Thursday, November 4, 2010

How the Hospitality Industry Cheats the Tax System

Author:佚名 Source:none Hits:99 UpdateTime:2008-10-19 0:01:12


Weddings. Galas. Corporate luncheons. Conferences. When big events roll through town, it can mean big money to the places that host them, but it can also mean that they have to hire temporary people to do the things that their staff would normally do like serving food, greeting guests,and mixing your drinks at the bar.

To meet these needs, many hotels, casinos, restaurants, and catering companies rely on staffing agencies when they need a few extra hands on deck. Staffing agency employees may also fill in for any staffing shortages, acting as bartenders, housekeepers, chefs, dishwashers, and hosts on short- or long-term assignments. And, even though the companies are a good idea, some of these staffing agencies are a continual, painful blemish on the hospitality industry due to their tax evasion policies.

And they're not just ripping off the IRS this tax evasion affects taxpayers, the entire hospitality industry, and, ultimately, the hospitality industry employees.

How tax evasion works

The tax evasion in the service and staffing industries is simple: by reporting rightful employees as "independent contractors" to the government, staffing agencies can avoid paying hefty employment taxes.

This means that the employees themselves end up footing the bill for all of their employment taxes, all the while forgoing regular employee benefits like health insurance coverage. Moreover, this tax evasion hurts the entire hospitality industry.

Staffing agencies who properly file and pay taxes on their employees can't keep their prices competitive. And the contracting institutions, like hotels, restaurants, and casinos, may find themselves in sticky legal liability situations.

And that's not to mention the toll this takes on the taxpayers: Tax evading staffing agencies withhold money from public funds while depleting the resources of government assistance programs.

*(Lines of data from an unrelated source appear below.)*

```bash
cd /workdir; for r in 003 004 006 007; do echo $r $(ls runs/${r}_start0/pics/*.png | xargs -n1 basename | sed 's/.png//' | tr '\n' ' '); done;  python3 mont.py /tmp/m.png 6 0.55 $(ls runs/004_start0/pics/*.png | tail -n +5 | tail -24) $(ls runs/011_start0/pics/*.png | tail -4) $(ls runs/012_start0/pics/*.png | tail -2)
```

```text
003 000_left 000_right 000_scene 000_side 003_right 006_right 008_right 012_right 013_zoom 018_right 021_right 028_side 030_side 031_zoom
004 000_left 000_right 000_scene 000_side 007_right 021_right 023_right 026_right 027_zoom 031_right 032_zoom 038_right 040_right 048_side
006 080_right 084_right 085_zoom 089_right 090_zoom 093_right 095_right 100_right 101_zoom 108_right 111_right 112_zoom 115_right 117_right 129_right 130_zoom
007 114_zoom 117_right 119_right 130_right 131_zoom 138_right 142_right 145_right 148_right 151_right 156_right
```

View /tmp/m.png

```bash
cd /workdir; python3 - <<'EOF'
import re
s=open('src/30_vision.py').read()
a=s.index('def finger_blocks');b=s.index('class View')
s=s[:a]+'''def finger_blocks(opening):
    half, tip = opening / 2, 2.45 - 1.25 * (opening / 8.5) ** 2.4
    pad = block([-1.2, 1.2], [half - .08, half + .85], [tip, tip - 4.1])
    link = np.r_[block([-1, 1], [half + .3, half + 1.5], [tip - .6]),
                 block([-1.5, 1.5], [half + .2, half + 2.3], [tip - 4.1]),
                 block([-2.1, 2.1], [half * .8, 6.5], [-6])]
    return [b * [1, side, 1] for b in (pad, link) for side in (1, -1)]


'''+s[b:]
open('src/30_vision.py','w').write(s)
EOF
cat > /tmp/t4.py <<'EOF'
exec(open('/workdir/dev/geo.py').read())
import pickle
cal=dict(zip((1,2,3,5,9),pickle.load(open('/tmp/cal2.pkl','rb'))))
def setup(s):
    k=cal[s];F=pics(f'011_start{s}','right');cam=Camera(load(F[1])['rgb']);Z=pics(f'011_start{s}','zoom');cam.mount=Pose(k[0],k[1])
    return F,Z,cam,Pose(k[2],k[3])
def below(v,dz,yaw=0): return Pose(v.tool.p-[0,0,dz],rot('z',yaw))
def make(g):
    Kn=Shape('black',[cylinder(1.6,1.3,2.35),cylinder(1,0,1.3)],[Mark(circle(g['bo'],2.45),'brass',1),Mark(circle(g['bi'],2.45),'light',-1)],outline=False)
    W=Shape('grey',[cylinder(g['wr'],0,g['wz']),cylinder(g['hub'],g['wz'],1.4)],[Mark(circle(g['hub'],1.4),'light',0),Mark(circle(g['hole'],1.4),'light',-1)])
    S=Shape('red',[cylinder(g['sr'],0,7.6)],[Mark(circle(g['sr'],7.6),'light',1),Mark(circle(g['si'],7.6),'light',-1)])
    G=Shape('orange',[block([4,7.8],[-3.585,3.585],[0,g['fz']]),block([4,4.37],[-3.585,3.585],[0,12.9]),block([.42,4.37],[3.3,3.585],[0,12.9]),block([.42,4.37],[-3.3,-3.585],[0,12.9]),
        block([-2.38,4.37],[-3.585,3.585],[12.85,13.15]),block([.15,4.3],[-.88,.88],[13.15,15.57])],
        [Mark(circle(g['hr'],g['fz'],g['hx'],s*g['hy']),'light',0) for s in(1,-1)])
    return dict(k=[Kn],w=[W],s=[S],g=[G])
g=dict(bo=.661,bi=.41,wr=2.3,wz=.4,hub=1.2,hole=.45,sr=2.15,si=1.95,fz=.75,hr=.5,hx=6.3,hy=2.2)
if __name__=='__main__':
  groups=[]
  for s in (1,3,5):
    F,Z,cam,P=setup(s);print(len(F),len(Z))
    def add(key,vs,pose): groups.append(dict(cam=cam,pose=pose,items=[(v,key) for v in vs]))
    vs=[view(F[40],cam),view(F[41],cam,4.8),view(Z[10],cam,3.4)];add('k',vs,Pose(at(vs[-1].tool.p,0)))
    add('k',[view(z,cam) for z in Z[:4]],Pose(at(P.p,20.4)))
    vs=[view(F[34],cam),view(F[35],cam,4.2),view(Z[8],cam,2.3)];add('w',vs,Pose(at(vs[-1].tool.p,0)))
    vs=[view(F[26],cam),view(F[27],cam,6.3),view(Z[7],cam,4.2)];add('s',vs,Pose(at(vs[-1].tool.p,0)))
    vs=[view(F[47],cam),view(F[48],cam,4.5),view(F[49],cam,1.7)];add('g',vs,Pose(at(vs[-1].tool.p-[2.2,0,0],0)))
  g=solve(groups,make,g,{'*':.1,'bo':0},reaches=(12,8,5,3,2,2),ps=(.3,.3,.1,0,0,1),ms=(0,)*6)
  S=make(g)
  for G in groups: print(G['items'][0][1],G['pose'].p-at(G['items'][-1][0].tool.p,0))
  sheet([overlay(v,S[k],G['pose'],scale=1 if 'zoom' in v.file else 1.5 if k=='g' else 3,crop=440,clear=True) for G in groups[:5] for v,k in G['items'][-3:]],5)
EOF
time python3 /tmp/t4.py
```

It's important for all hospitality industry professionals to know exactly what they're getting when they hire a staffing agency. Certainly not all hospitality staffing agencies purposefully try to defraud the government. But the ones that do get away with it rely on the hazy, often confusing employment law question of where an employee stops and a contractor begins.

Contractor or Employee?

The IRS has very clear rules about properly classifying employees. Their website, www.irs.gov, has an entire section devoted to the problematic question of contract workers and employees, but the basic rundown is:

Independent Contractors

IRS rule: "An individual is an independent contractor if you, the person for whom the services are performed, have the right to control or direct only the result of the work and not the means and methods of accomplishing the result."

This means that an employer can't tell an independent contractor when to be at work, when to leave work, how to do his work, what to wear, etc. The employer can only control the deadline by which the independent contractor's work must be finished.